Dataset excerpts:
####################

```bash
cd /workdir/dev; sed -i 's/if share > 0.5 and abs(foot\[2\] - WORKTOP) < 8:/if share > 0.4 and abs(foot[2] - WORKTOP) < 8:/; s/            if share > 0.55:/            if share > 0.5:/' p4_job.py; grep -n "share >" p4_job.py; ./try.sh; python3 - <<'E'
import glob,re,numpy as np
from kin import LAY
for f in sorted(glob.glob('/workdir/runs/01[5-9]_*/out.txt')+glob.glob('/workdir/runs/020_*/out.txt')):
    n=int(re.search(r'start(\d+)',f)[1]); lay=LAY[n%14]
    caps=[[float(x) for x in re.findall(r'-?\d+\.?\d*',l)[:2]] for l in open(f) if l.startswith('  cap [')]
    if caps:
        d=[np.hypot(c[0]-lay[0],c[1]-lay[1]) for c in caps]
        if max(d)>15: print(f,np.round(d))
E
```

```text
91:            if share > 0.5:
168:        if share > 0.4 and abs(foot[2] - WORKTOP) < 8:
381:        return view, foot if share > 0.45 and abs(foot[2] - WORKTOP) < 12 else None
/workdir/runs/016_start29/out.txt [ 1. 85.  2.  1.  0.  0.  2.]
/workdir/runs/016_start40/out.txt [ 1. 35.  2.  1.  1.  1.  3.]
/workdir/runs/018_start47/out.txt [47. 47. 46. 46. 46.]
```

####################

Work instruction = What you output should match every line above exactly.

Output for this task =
```bash
cd /workdir/dev; sed -i 's/if share > 0.5 and abs(foot\[2\] - WORKTOP) < 8:/if share > 0.4 and abs(foot[2] - WORKTOP) < 8:/; s/            if share > 0.55:/            if share > 0.5:/' p4_job.py; grep -n "share >" p4_job.py; ./try.sh; python3 - <<'E'
import glob,re,numpy as np
from kin import LAY
for f in sorted(glob.glob('/workdir/runs/01[5-9]_*/out.txt')+glob.glob('/workdir/runs/020_*/out.txt')):
    n=int(re.search(r'start(\d+)',f)[1]); lay=LAY[n%14]
    caps=[[float(x) for x in re.findall(r'-?\d+\.?\d*',l)[:2]] for l in open(f) if l.startswith('  cap [')]
    if caps:
        d=[np.hypot(c[0]-lay[0],c[1]-lay[1]) for c in caps]
        if max(d)>15: print(f,np.round(d))
E
```

```text
91:            if share > 0.5:
168:        if share > 0.4 and abs(foot[2] - WORKTOP) < 8:
381:        return view, foot if share > 0.45 and abs(foot[2] - WORKTOP) < 12 else None
/workdir/runs/016_start29/out.txt [ 1. 85.  2.  1.  0.  0.  2.]
/workdir/runs/016_start40/out.txt [ 1. 35.  2.  1.  1.  1.  3.]
/workdir/runs/018_start47/out.txt [47. 47. 46. 46. 46.]
```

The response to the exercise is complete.